HMP Stoke Heath
- Interactive map of HMP Stoke Heath
- Location: Stoke Heath, Shropshire;
- Security class: Adult Males/Young Offenders
- Population: 734 (July 2025)
- Opened: 1964
- Managed by: HM Prison Services
- Governor: Rachel James
- Website: Stoke Heath at justice.gov.uk

= HM Prison Stoke Heath =

Prison in Shropshire, England

HM Prison Stoke Heath is an adult male Category C prison and Young Offenders Institution, located in the village of Stoke Heath (near Market Drayton) in Shropshire, England. The prison is operated by His Majesty's Prison Service.

==History==
Stoke Heath was built in 1964 as a Category C prison for adult males. It was converted to a Borstal 2 years later and, up until 2011, was used to hold Young Offenders. The establishment now houses prisoners over the age of 18.

During the weekend of 7-8 April 1990, a 24-hour rooftop protest by prisoners took place in apparent solidarity with the Strangeways Prison riot then going on in Manchester.

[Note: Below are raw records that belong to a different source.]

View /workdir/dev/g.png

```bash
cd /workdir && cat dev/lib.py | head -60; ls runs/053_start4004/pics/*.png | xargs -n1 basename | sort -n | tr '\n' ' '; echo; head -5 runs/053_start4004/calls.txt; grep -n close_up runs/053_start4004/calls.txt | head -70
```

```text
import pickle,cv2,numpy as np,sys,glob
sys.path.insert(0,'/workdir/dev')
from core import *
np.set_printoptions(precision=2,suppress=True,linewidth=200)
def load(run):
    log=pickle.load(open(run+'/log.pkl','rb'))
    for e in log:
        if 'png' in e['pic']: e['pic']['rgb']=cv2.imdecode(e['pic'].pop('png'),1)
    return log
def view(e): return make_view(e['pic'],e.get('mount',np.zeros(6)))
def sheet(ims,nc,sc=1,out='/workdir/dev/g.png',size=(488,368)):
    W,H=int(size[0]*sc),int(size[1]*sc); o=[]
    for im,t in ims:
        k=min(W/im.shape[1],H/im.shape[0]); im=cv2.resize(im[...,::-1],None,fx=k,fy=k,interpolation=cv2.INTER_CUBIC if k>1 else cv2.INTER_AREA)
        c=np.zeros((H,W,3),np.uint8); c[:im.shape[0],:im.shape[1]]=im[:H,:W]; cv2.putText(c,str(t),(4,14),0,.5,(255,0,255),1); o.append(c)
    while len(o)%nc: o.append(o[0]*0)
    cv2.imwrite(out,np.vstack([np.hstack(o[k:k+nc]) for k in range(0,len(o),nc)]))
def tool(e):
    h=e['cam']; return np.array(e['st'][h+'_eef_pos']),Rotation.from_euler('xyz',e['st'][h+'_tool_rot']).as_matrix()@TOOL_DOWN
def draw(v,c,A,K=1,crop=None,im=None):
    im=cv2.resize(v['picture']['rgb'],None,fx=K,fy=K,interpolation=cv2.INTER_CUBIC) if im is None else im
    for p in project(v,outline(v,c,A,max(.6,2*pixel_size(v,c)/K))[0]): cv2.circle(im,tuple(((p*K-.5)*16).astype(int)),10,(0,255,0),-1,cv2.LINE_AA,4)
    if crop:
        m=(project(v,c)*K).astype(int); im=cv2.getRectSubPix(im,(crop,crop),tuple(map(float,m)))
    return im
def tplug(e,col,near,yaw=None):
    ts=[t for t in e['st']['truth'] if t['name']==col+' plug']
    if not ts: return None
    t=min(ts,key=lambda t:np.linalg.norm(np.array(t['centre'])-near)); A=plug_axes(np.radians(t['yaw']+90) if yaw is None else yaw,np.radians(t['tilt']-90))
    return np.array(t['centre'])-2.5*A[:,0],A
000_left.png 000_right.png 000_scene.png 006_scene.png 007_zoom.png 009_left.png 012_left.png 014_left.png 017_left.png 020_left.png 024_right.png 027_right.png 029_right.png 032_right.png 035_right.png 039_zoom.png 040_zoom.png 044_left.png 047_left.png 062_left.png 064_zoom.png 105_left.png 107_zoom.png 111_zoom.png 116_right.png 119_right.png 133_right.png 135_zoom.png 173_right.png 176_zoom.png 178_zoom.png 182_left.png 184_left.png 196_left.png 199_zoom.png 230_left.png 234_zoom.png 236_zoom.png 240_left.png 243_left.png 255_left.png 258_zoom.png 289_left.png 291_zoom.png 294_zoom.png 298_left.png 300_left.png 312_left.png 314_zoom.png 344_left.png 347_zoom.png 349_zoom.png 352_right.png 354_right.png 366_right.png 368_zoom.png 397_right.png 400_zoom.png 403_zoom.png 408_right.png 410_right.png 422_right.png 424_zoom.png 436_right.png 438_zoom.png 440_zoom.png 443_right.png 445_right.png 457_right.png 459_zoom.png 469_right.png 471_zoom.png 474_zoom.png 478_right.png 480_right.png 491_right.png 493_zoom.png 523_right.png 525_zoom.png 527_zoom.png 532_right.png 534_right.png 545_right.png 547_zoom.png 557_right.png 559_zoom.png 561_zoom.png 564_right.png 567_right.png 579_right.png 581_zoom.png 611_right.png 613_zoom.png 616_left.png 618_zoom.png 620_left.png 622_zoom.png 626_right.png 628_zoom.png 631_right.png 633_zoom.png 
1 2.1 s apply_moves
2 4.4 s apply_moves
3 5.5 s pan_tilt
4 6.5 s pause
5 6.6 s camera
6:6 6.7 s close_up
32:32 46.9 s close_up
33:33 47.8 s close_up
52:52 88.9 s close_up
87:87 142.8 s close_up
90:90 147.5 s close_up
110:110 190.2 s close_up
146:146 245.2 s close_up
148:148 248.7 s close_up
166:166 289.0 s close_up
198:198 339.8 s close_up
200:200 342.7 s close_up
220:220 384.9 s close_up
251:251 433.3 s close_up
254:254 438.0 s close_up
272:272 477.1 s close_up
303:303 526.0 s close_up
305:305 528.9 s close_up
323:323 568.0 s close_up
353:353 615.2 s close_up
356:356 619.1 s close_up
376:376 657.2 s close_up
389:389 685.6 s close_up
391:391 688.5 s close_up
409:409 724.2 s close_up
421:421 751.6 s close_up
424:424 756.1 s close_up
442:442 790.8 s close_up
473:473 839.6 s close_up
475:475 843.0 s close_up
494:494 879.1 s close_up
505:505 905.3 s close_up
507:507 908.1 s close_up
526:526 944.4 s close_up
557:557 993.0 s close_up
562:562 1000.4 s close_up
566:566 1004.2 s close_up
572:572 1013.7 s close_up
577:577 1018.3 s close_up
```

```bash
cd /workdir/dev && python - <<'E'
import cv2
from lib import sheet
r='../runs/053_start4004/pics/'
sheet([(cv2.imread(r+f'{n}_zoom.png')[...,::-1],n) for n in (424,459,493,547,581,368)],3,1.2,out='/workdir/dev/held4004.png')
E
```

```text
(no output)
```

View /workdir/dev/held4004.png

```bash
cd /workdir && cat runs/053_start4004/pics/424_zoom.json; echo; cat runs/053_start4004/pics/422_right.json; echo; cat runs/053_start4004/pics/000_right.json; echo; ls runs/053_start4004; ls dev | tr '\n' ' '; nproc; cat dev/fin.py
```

At the beginning of December 2004 the Howard League for Penal Reform accused Stoke Heath of abusing the human rights of young offenders. The Howard League’s main criticism was concerned with the use of strip cells by the staff of Stoke Heath.

In October 2006 four prison officers were injured in a riot involving more than 30 inmates at Stoke Heath. None of the inmates were injured during the disturbance.

In 2007 a spot inspection criticized Stoke Heath for failing to make improvements recommended in a 2005 inspection. The inspectorate recommended that the prison must refurbish its "unacceptably grubby" segregation unit and establish proper risk assessments for strip searches.

In 2013 Stoke Heath implemented the pepper course to help reintegrate offenders back into the community using the pepper principals.

==The prison today==
Stoke Heath houses male adults and Young Offenders of 18 years and above. Because of this, education and training for inmates is the main focus of the prison. Education and training courses are provided by The Manchester College. A variety of courses and vocational training placements are offered, most of which can lead to NVQ qualifications in related fields.

In addition, the prison's gym and sports department offer various physical education courses, as well as being available for recreational use. The prison also has a multi-faith chaplaincy.